In Pune on Gandhi’s birthday Tagore attended a meeting in Shivaji Mandir presided over by Madan Mohan Malaviya where he read out his written speech and gave full throated support to Mahatmaji’s untouchability abolition movement.
Mahatma Gandhi visited Tagore’s school and university in Santiniketan on four occasions – twice with Kasturba Gandhi and twice alone. In 1936 Rabindranath reached Delhi with his Dance Drama team after visiting Allahabad and Lucknow with the purpose of collecting funds for Vishwa Bharati to tide over the money crunch. Mahatma Gandhi was sad to see that his Gurudev at such an old age moving around collecting funds.

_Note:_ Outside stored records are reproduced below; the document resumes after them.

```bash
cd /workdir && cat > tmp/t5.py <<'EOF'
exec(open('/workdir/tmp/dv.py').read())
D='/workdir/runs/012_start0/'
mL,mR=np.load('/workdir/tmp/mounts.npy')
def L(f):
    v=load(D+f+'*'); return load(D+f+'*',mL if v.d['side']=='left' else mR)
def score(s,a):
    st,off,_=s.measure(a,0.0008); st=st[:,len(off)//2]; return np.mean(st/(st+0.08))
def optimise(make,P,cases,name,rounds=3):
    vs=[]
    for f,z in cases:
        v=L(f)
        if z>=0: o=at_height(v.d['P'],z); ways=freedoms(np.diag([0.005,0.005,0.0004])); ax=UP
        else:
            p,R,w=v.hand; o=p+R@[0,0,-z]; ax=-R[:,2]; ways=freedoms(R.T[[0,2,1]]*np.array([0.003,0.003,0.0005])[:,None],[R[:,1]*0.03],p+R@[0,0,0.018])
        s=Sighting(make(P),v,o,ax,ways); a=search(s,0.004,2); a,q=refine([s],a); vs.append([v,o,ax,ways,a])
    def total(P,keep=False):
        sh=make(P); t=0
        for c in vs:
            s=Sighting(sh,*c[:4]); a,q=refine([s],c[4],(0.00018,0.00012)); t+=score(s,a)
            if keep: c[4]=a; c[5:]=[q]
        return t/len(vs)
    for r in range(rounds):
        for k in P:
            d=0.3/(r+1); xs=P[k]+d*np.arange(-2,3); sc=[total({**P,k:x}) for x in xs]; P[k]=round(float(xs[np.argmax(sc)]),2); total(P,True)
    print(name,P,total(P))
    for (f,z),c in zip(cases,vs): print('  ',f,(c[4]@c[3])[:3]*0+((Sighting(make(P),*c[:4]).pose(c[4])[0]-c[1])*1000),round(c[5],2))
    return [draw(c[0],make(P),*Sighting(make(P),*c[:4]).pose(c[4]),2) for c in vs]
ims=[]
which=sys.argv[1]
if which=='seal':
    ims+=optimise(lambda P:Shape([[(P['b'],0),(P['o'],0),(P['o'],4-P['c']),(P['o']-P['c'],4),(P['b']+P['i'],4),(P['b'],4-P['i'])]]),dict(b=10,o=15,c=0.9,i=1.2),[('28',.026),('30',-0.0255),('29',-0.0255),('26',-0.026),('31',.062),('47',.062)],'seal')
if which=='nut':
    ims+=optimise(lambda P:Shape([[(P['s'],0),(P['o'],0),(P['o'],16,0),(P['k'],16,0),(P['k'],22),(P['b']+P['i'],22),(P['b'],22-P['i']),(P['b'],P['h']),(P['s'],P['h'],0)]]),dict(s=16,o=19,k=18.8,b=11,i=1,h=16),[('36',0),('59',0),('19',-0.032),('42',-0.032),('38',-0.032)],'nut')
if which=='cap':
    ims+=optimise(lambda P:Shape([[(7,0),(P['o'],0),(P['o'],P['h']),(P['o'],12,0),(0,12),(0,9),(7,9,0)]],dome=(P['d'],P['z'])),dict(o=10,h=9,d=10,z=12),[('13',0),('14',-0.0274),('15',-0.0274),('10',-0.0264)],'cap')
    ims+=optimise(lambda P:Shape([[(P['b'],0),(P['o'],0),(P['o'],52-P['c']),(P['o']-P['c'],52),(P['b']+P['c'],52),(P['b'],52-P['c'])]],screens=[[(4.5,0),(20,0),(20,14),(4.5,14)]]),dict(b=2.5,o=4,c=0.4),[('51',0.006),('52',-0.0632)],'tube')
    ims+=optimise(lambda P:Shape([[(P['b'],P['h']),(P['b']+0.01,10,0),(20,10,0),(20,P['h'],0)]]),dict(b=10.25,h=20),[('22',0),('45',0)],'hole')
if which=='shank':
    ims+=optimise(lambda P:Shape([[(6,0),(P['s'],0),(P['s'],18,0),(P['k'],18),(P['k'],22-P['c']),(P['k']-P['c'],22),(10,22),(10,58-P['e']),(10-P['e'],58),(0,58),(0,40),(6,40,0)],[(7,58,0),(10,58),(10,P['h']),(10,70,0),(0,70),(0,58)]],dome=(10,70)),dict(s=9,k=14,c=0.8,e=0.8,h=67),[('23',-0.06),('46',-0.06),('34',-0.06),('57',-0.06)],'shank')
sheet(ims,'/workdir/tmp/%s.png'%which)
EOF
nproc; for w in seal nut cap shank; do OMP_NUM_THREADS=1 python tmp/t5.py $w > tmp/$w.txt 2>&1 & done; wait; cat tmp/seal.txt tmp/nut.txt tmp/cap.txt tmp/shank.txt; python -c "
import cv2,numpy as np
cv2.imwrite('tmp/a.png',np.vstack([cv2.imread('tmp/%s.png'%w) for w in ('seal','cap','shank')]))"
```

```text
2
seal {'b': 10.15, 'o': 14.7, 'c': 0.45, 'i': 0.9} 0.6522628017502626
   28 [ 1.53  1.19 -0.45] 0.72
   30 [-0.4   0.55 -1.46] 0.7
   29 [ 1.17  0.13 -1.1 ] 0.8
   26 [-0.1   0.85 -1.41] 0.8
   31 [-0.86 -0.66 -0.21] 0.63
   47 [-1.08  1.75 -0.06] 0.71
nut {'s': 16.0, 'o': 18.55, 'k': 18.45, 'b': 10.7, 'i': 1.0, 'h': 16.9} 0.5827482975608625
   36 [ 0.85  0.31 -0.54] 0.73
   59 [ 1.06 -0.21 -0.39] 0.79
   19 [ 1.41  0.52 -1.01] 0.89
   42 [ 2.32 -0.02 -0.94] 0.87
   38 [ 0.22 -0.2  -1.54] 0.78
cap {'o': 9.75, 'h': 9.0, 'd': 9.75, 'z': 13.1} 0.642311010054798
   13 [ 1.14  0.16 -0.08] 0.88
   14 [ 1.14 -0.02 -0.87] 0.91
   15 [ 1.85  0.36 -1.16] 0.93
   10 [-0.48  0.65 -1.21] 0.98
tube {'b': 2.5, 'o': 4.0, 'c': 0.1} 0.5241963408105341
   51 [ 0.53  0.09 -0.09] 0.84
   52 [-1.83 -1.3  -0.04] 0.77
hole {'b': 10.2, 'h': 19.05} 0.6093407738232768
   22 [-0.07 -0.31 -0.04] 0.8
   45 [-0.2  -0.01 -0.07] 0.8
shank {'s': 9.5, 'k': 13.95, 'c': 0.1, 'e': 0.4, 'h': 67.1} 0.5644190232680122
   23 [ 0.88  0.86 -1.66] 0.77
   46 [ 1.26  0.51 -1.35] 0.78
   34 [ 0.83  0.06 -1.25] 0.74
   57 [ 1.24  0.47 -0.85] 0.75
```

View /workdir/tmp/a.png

Gandhiji met him and arranged the money.
In 1940, a year before Tagore’s death, Gandhi along with Kasturba Gandhi went to see the ailing poet, where Tagore asked him to take charge of Vishwa Bharati after his absence. In 1951 after Independence, Vishwa Bharati was taken over by the Government of India as a Central University. Rabindranath attended a number of Congress sessions in Calcutta where he composed songs and sang. ‘Jana Gana Mana’ the National Anthem was the opening song for the second day of the Congress Session in 1911.